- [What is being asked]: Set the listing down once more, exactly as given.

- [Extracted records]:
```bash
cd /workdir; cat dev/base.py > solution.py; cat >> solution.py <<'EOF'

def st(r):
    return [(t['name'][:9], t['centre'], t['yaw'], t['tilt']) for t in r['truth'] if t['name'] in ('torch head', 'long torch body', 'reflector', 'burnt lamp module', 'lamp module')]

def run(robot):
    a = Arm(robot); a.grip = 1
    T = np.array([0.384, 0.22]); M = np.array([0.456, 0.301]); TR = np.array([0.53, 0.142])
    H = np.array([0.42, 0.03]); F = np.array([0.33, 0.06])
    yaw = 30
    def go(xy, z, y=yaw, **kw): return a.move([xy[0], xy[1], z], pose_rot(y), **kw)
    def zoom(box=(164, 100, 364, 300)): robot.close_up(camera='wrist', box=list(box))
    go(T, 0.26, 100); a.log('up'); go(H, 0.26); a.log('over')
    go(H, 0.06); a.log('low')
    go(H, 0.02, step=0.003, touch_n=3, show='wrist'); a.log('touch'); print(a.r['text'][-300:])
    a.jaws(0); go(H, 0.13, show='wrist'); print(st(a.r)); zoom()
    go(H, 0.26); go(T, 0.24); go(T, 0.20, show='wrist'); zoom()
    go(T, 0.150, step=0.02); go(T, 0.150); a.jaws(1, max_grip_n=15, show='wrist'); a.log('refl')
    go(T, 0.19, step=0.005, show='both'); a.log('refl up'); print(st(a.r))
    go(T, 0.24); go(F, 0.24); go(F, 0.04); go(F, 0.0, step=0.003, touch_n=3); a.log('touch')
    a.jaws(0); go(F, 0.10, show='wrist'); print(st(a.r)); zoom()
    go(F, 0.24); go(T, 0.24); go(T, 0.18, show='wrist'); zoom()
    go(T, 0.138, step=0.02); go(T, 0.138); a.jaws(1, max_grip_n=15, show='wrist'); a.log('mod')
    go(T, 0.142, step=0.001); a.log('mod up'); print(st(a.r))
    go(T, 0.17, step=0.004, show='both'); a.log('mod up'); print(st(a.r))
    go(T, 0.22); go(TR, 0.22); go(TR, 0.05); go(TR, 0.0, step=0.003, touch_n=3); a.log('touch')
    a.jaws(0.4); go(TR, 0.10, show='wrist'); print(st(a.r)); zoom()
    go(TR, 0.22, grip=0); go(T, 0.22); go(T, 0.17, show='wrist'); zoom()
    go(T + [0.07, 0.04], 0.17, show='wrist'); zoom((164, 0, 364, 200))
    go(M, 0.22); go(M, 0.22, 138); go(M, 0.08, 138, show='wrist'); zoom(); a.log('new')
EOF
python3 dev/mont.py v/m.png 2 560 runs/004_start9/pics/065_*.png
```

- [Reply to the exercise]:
```bash
cd /workdir; cat dev/base.py > solution.py; cat >> solution.py <<'EOF'

def st(r):
    return [(t['name'][:9], t['centre'], t['yaw'], t['tilt']) for t in r['truth'] if t['name'] in ('torch head', 'long torch body', 'reflector', 'burnt lamp module', 'lamp module')]

def run(robot):
    a = Arm(robot); a.grip = 1
    T = np.array([0.384, 0.22]); M = np.array([0.456, 0.301]); TR = np.array([0.53, 0.142])
    H = np.array([0.42, 0.03]); F = np.array([0.33, 0.06])
    yaw = 30
    def go(xy, z, y=yaw, **kw): return a.move([xy[0], xy[1], z], pose_rot(y), **kw)
    def zoom(box=(164, 100, 364, 300)): robot.close_up(camera='wrist', box=list(box))
    go(T, 0.26, 100); a.log('up'); go(H, 0.26); a.log('over')
    go(H, 0.06); a.log('low')
    go(H, 0.02, step=0.003, touch_n=3, show='wrist'); a.log('touch'); print(a.r['text'][-300:])
    a.jaws(0); go(H, 0.13, show='wrist'); print(st(a.r)); zoom()
    go(H, 0.26); go(T, 0.24); go(T, 0.20, show='wrist'); zoom()
    go(T, 0.150, step=0.02); go(T, 0.150); a.jaws(1, max_grip_n=15, show='wrist'); a.log('refl')
    go(T, 0.19, step=0.005, show='both'); a.log('refl up'); print(st(a.r))
    go(T, 0.24); go(F, 0.24); go(F, 0.04); go(F, 0.0, step=0.003, touch_n=3); a.log('touch')
    a.jaws(0); go(F, 0.10, show='wrist'); print(st(a.r)); zoom()
    go(F, 0.24); go(T, 0.24); go(T, 0.18, show='wrist'); zoom()
    go(T, 0.138, step=0.02); go(T, 0.138); a.jaws(1, max_grip_n=15, show='wrist'); a.log('mod')
    go(T, 0.142, step=0.001); a.log('mod up'); print(st(a.r))
    go(T, 0.17, step=0.004, show='both'); a.log('mod up'); print(st(a.r))
    go(T, 0.22); go(TR, 0.22); go(TR, 0.05); go(TR, 0.0, step=0.003, touch_n=3); a.log('touch')
    a.jaws(0.4); go(TR, 0.10, show='wrist'); print(st(a.r)); zoom()
    go(TR, 0.22, grip=0); go(T, 0.22); go(T, 0.17, show='wrist'); zoom()
    go(T + [0.07, 0.04], 0.17, show='wrist'); zoom((164, 0, 364, 200))
    go(M, 0.22); go(M, 0.22, 138); go(M, 0.08, 138, show='wrist'); zoom(); a.log('new')
EOF
python3 dev/mont.py v/m.png 2 560 runs/004_start9/pics/065_*.png
```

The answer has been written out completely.